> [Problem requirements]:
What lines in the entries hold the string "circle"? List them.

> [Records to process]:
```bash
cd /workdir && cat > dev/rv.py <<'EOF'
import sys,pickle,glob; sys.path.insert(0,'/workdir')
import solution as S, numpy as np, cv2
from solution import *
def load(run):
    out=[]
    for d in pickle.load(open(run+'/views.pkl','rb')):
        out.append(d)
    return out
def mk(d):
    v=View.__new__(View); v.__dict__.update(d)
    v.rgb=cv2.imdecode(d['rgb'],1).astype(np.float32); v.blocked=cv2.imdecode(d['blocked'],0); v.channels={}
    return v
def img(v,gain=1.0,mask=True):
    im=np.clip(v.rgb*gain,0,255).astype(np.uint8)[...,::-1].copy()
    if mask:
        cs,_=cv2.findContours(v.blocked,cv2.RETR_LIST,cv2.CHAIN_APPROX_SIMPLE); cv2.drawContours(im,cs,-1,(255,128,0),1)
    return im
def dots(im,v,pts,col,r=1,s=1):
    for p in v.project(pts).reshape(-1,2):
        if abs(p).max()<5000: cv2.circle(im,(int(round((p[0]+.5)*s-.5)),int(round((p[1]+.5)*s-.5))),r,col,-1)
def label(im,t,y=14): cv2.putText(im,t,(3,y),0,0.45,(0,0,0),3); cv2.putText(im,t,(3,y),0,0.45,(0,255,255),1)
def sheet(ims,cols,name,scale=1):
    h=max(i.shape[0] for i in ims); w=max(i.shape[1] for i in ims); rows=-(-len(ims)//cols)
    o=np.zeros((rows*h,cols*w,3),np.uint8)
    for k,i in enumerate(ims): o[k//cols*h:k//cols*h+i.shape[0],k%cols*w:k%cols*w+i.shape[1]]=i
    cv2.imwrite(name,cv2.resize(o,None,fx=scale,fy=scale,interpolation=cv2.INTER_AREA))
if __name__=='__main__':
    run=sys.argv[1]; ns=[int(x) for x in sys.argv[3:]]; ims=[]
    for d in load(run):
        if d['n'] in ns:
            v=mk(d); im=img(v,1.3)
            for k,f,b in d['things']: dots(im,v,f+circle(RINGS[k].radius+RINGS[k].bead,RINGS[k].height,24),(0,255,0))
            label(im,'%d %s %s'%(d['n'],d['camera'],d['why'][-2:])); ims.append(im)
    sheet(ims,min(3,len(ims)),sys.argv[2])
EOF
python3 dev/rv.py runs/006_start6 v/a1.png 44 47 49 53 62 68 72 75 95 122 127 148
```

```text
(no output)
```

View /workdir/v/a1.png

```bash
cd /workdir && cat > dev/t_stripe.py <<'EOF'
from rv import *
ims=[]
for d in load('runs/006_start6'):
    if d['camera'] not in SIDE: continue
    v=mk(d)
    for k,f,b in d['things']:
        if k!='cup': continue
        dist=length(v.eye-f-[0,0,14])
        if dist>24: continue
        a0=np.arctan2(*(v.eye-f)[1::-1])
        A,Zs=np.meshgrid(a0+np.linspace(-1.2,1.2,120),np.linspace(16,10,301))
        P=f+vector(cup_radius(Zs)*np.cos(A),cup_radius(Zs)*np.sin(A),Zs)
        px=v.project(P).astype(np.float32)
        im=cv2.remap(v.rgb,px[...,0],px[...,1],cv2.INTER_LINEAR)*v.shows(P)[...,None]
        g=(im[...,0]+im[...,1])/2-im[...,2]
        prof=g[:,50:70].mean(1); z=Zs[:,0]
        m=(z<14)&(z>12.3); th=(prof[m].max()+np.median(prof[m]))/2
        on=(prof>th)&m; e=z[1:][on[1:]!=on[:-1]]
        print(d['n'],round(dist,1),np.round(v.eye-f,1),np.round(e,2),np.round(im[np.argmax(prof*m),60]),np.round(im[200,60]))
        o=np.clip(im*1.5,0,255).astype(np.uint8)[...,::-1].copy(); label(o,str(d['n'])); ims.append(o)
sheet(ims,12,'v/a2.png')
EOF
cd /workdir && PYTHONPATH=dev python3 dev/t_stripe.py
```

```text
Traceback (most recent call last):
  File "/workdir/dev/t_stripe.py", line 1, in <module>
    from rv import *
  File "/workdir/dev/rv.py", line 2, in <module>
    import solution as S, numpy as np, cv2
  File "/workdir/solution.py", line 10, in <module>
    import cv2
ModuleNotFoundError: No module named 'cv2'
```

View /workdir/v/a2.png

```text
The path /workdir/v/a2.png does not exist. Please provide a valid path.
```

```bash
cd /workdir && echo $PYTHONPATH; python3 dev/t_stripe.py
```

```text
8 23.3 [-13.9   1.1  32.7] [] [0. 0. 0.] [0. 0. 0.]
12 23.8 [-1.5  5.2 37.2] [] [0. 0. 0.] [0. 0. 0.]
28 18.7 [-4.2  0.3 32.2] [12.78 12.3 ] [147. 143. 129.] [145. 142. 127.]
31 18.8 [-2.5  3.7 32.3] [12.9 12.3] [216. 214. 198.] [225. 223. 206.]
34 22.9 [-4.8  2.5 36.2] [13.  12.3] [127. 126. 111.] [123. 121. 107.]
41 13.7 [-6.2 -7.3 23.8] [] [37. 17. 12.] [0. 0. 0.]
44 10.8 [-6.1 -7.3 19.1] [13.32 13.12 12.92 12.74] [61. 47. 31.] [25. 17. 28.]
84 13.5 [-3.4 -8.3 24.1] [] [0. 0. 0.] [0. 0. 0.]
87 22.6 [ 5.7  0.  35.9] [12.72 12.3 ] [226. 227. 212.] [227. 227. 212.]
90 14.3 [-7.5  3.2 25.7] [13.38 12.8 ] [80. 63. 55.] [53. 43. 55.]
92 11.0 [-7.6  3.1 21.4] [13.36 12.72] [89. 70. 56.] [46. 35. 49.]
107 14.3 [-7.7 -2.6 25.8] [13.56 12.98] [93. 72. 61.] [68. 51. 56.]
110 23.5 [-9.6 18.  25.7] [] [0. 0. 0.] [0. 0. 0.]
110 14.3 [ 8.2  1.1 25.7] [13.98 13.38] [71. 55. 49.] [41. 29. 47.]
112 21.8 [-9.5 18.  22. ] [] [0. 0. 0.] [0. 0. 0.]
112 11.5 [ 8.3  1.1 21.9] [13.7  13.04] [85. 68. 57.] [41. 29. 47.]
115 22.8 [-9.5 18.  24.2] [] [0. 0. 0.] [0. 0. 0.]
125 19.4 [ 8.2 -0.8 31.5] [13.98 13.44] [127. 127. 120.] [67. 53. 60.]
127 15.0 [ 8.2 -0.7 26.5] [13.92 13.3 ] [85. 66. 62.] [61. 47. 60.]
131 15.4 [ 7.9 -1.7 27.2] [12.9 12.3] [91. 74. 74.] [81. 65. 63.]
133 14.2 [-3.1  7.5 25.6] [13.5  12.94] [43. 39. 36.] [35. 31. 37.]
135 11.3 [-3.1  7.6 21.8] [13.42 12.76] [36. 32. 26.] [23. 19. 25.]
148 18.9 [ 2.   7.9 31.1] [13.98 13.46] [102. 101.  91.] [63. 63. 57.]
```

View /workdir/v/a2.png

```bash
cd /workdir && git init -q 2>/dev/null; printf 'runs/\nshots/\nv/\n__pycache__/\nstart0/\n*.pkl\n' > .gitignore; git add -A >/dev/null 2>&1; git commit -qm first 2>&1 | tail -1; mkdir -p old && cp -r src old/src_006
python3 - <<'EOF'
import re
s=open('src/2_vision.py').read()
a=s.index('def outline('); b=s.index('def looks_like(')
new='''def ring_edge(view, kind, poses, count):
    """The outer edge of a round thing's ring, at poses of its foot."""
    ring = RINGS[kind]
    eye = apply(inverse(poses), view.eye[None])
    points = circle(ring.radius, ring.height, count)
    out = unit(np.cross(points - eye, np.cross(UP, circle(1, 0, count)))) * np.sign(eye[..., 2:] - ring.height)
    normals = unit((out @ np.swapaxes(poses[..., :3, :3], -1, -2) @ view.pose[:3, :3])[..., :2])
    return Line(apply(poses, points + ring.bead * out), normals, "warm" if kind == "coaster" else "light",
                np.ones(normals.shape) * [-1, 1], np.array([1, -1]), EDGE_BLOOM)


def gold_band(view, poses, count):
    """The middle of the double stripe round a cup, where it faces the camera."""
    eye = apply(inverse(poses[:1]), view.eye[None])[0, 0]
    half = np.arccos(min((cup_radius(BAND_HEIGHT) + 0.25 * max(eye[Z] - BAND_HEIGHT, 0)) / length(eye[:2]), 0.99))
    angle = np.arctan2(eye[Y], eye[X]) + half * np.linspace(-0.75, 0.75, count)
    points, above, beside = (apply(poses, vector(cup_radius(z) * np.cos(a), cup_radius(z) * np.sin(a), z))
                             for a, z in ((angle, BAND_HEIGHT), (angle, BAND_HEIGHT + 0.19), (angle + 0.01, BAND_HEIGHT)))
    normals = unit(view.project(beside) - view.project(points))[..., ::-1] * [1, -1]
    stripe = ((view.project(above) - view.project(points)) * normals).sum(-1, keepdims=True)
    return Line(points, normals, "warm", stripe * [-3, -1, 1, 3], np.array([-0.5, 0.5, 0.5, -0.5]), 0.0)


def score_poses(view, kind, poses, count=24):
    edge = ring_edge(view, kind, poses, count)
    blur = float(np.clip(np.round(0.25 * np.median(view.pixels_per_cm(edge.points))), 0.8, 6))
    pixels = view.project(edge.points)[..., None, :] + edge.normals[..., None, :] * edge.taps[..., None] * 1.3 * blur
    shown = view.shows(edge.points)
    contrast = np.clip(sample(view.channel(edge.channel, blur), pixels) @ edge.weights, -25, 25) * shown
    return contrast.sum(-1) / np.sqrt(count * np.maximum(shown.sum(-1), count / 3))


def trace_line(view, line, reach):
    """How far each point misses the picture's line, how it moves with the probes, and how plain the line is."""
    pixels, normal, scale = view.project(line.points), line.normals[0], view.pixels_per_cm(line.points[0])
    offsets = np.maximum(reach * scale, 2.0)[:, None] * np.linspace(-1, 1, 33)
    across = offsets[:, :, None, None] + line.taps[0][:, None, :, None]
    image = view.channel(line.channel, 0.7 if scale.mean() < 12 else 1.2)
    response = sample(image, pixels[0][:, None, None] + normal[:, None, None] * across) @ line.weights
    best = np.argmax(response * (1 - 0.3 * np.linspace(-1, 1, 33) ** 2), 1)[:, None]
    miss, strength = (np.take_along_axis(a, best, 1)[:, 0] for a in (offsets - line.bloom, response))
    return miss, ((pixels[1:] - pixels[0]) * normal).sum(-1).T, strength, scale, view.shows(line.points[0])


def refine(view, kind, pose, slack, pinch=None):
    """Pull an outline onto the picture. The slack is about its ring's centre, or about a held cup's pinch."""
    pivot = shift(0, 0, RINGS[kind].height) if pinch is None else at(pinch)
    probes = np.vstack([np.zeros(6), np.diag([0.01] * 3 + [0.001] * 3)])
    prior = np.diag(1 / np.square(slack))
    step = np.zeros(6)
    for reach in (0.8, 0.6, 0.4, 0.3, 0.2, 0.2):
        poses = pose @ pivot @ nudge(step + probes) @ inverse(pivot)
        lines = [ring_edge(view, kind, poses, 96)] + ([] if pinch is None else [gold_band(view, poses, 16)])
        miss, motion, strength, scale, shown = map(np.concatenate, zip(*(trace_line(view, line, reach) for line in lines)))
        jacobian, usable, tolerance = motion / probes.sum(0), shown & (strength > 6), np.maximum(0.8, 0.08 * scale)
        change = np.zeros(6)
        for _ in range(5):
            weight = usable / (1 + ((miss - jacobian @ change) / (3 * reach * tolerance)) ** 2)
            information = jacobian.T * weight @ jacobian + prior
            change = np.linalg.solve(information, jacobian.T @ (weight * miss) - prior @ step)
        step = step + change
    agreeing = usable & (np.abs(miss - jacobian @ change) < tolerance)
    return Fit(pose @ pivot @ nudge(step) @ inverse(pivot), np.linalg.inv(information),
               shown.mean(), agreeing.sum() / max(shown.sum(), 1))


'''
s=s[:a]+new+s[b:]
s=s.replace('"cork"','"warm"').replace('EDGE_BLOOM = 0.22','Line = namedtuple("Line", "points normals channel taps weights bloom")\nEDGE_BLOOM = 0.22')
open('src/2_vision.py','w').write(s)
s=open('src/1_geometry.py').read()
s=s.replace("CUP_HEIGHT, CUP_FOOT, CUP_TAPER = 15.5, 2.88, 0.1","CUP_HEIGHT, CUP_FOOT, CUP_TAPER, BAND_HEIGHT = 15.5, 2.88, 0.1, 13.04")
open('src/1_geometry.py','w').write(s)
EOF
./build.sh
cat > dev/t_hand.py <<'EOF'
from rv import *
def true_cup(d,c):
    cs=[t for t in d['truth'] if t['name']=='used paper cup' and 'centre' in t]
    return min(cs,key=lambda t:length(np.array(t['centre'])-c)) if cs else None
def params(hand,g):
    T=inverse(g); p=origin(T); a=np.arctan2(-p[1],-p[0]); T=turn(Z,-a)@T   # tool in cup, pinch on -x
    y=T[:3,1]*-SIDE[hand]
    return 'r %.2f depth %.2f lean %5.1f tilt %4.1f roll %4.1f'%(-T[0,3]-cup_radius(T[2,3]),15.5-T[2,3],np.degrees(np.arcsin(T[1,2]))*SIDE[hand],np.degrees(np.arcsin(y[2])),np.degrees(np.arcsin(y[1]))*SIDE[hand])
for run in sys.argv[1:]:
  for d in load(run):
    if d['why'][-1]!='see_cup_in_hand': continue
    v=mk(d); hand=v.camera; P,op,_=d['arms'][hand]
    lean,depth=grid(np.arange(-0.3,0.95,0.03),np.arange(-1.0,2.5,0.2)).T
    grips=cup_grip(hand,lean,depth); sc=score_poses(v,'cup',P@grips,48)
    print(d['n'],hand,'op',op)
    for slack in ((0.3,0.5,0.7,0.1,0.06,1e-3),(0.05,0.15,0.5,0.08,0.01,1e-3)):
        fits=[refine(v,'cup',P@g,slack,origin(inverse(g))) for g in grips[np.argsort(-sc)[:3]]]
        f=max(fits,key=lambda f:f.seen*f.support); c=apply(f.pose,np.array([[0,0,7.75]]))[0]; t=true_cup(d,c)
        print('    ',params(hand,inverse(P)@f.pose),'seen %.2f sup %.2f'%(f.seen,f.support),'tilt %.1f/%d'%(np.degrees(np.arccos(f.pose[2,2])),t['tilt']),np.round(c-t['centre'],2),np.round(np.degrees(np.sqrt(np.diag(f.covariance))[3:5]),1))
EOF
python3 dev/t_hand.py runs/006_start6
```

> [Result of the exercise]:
        if abs(p).max()<5000: cv2.circle(im,(int(round((p[0]+.5)*s-.5)),int(round((p[1]+.5)*s-.5))),r,col,-1)
            for k,f,b in d['things']: dots(im,v,f+circle(RINGS[k].radius+RINGS[k].bead,RINGS[k].height,24),(0,255,0))
    points = circle(ring.radius, ring.height, count)
    out = unit(np.cross(points - eye, np.cross(UP, circle(1, 0, count)))) * np.sign(eye[..., 2:] - ring.height)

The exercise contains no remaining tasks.